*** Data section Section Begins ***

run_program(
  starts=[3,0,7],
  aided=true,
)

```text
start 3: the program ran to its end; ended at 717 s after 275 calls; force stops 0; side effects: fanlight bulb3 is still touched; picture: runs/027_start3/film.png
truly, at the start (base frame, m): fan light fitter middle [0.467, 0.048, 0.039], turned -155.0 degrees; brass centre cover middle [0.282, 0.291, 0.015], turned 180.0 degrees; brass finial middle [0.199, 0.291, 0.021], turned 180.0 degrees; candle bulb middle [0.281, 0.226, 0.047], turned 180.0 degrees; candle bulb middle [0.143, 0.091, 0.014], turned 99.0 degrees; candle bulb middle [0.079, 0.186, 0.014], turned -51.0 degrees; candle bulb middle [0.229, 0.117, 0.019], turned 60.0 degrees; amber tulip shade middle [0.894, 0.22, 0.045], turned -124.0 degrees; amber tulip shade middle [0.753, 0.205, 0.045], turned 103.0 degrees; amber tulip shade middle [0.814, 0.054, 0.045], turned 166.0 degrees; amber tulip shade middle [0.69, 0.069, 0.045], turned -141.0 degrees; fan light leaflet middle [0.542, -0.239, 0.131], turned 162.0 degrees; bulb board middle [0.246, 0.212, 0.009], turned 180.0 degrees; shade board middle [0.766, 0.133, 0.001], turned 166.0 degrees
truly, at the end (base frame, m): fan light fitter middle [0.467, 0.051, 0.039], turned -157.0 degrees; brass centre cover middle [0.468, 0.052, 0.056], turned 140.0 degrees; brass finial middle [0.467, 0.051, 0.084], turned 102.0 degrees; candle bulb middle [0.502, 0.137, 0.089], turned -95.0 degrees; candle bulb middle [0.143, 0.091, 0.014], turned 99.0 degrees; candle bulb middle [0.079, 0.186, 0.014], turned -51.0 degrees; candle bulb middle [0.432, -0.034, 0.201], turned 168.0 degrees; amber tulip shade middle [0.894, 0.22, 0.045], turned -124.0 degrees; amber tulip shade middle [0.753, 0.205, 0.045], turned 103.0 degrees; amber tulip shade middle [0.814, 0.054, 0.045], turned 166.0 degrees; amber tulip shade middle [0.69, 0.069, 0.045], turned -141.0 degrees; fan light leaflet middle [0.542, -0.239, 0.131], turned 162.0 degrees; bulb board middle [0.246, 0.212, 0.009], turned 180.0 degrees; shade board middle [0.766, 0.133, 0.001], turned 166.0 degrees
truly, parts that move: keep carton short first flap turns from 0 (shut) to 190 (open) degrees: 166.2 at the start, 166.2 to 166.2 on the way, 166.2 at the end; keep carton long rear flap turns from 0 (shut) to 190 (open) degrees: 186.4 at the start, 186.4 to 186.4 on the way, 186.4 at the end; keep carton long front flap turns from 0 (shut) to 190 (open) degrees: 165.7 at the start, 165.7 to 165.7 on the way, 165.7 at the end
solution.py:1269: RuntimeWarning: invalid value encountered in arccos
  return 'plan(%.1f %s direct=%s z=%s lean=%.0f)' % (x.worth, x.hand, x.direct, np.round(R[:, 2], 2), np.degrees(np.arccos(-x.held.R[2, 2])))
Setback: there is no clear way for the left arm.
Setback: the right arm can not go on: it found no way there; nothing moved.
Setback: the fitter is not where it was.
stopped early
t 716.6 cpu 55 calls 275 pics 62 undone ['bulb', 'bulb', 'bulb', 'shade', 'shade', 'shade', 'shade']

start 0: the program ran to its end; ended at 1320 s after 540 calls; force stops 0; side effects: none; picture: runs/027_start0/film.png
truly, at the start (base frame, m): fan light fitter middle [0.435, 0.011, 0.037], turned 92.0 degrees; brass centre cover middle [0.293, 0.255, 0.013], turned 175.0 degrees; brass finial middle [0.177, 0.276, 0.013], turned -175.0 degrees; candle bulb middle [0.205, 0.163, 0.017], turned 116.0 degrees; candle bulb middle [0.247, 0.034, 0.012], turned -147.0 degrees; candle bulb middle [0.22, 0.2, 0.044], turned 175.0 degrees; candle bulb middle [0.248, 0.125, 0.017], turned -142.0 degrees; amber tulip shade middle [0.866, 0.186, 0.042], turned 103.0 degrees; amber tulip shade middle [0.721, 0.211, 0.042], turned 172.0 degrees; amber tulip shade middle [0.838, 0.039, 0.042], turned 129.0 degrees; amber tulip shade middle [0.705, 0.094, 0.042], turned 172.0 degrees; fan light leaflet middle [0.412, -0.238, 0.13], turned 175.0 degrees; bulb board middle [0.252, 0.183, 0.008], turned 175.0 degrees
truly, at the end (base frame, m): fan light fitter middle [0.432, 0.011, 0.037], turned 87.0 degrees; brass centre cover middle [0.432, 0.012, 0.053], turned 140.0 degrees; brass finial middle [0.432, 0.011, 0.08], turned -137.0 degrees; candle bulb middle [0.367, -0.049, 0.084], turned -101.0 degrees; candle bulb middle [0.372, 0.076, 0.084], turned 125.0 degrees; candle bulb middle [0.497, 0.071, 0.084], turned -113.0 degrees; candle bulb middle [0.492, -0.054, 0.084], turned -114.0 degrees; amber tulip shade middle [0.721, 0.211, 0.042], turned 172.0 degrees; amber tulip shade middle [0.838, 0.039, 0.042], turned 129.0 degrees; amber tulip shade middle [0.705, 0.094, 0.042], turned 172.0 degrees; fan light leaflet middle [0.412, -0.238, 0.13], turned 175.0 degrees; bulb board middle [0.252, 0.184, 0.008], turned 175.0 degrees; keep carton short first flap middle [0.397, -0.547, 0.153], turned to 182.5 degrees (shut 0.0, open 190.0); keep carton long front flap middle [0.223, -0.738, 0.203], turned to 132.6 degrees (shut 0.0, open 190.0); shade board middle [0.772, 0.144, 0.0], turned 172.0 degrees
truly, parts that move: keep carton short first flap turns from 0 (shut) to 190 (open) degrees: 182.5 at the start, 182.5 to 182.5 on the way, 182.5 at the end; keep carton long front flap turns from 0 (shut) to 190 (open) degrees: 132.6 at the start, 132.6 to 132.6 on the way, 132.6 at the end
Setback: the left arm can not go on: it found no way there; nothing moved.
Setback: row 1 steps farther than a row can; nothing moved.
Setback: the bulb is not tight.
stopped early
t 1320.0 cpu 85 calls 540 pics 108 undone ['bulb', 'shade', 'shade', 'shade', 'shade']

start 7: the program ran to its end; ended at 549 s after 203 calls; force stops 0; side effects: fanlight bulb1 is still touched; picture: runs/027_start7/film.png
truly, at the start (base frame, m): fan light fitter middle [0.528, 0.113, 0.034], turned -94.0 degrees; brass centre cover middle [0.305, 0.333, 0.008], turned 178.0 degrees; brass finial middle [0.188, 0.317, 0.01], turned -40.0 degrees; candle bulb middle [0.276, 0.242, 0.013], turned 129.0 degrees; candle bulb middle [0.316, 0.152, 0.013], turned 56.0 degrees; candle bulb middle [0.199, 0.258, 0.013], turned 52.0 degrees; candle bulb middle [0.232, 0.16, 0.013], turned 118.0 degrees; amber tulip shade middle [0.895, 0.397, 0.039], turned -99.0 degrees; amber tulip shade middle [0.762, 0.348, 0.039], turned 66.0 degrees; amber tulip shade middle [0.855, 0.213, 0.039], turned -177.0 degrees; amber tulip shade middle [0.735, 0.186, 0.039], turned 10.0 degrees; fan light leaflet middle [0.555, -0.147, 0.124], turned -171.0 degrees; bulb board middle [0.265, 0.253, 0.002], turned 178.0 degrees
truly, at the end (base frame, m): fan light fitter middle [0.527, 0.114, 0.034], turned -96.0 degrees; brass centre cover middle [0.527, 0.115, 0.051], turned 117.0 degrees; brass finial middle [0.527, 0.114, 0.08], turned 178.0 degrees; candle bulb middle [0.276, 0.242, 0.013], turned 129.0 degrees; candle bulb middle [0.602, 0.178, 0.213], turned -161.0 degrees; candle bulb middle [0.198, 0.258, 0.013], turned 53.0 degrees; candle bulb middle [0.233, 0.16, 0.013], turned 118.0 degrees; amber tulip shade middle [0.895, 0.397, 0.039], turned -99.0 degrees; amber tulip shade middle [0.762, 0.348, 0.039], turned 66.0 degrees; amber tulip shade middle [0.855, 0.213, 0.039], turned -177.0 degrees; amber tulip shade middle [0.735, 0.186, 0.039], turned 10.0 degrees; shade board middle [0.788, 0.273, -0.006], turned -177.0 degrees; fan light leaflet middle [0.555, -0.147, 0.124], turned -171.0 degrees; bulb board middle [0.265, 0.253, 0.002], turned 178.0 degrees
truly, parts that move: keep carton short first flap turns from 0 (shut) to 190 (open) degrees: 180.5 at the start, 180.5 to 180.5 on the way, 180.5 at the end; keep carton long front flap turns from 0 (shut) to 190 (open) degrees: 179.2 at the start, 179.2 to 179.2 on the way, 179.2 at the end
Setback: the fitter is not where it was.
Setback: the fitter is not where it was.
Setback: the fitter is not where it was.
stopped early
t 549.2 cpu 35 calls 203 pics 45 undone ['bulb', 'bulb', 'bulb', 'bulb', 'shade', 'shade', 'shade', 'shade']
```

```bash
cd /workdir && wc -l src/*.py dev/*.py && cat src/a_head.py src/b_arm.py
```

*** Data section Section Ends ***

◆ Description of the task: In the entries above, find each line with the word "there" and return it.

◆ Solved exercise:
Setback: there is no clear way for the left arm.
Setback: the right arm can not go on: it found no way there; nothing moved.
Setback: the left arm can not go on: it found no way there; nothing moved.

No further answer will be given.